岡井隆「こういうSFっぽい内容のものは、小説の世界で扱ったり詩で扱ったりしているのに、果たして短歌が勝てるかなという感じは一つはするんだな。(中略)けっして否定するわけではないんですけれど、僕はもうこっちの方向には現代短歌の活路は見出せないかなと思ってます。歌というのはやはり、私性とか生活臭とか、そういったものがどうしても必要かなと思って、(中略)「六千万の風鈴」は引いた」
穂村弘「「アンドロイド」とか「プログラム」とか、そういう近未来的なSFに懸けて本人も最初から作っているわけではなくて、それを持ち込まざるを得なかったある体感が、背後に貼りついているような切実感は確かにあると、僕は読みました。例えば「気がつけば飛行機雲は消えていて戦争なんかほんとはしらない」。」
佐佐木幸綱「近未来と言っても百年先のことを言っているらしく、そこが枠組みとしてかなりきちっとしているので、かなり読みこめるようになっていると思うんですね。僕ももちろんいくつかの漫画を連想しました。たとえば過去から近未来を描いた『20世紀少年』という漫画。(中略)この人の持っている世界観は非常に暗いんだろうと。「ゴミ箱に天使が丸ごと捨ててありはねとからだを分別しにいく」。こういう場面も非常に暗いと僕は思いました。ユーモアじゃないよね。枠組みがしっかりしているということと、暗い世界観、この二つを特色として、この一連、面白いと思います。」
既に、他ジャンルで描かれている世界なのではないか、という指摘がありました。また、発想としてはそれほど驚くべきところはない、という評も。

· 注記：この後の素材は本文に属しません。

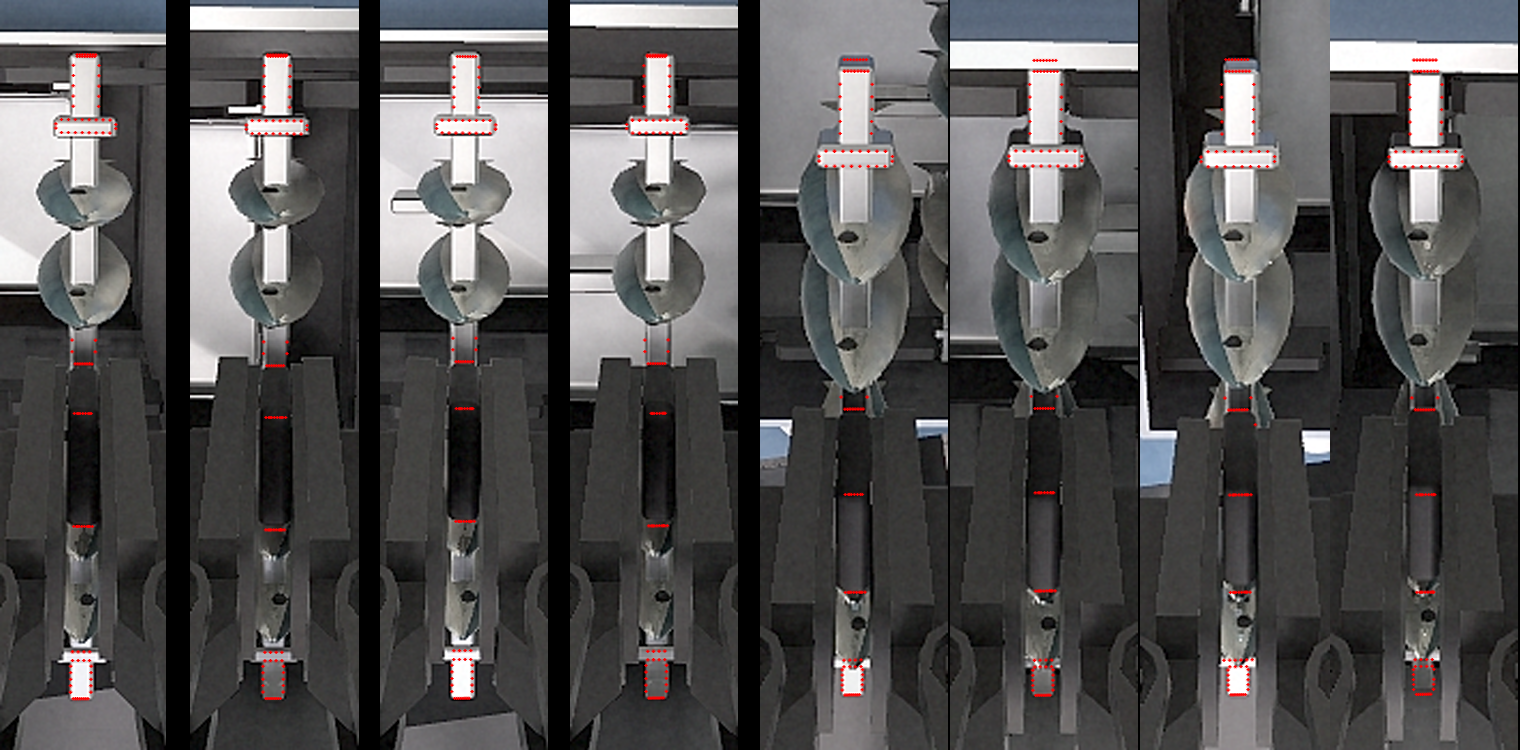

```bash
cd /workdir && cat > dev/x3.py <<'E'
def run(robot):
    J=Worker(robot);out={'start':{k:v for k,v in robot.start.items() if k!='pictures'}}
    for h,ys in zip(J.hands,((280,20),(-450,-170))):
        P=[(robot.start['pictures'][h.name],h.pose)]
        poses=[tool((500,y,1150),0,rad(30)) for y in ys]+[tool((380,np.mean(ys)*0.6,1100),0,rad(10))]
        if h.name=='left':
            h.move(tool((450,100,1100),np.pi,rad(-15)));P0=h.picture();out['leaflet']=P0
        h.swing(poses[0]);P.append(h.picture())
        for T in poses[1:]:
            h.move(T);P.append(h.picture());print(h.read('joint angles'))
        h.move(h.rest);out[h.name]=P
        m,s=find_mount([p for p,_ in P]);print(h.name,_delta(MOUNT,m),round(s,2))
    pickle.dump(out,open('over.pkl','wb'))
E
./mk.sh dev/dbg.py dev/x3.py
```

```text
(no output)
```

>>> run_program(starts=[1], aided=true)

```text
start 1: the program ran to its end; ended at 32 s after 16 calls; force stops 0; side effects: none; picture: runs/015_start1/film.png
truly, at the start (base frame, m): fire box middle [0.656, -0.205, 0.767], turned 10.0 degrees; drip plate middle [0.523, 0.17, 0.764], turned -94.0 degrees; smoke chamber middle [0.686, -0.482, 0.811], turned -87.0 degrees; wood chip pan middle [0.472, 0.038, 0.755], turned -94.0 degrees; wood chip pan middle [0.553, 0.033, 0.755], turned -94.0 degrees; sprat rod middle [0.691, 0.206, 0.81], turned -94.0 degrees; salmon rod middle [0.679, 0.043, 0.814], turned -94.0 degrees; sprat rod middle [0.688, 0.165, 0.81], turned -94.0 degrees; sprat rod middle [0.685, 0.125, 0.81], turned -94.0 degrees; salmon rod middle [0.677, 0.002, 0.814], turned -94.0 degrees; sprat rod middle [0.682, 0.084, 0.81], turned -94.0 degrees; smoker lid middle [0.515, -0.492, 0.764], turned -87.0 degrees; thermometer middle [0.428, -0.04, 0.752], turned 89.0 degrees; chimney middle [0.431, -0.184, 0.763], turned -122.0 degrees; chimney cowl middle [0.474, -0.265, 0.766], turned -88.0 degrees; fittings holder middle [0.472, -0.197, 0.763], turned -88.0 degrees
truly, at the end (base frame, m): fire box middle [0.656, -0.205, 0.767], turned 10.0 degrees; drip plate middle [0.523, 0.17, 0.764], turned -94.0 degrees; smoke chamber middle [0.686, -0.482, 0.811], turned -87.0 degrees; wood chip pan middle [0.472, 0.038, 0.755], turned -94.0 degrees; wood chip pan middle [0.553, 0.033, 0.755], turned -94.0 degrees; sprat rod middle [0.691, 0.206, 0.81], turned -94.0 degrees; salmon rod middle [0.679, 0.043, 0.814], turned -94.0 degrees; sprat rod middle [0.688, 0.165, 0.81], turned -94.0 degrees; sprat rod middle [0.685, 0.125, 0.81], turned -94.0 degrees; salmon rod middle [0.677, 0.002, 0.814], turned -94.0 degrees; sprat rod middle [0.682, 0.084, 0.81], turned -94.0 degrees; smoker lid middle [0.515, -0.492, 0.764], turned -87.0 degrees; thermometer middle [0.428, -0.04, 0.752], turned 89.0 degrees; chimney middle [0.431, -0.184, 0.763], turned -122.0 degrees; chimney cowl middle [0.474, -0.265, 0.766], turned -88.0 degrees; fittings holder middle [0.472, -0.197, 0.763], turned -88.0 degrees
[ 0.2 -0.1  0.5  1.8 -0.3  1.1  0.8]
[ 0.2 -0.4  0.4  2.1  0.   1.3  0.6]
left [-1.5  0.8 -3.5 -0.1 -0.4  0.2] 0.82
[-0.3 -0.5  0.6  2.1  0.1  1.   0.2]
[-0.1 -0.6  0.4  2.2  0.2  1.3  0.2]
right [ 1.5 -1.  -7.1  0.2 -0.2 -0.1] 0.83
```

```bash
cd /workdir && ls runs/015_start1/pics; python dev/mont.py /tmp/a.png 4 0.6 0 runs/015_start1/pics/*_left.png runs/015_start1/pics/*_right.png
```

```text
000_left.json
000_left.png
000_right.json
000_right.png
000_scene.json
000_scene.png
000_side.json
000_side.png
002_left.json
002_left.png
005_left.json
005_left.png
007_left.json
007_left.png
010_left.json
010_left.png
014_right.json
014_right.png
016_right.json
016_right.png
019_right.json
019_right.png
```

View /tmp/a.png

馬場あき子「レプリカ人間の悲哀とか不安という場面は、利賀村で鈴木忠志が芝居をやっていたころから、もう若手の気鋭の人々によって演じられていて、平成の初期に既に問題になっているんですよね。」
佐佐木幸綱さんの「映画、漫画、ゲームに依拠する遊びが随所にありながら、未来の、暗い世界を描いているんだろうと読みました。」という評に対しては、馬場あき子さんが「漫画に追随になるのか,漫画の先を行っているのかが問題」と反論。内容に関してあくまで否定的でした。
しかし、取り上げられているモチーフを含め、やはりずば抜けて目立っていたのは受賞作でした。
次席、候補作のなかから幾つか引いてみます。
一心にほうきのわたゴミ取っているあの子は今日も掃除をせずに 石橋佳の子
ひとり居の深夜に啜るコンソメはコンソメにあらず微かなひかり 〃
心には言葉で痛む細胞がいくつもあって青リンゴかじる 川口慈子
総評では、選考委員から口語表現の杜撰さに不満の声があがりました。俵万智、穂村弘、と口語短歌の成功例として取り上げられる歌人はいるものの、今でも口語表現は試行錯誤の段階のようです。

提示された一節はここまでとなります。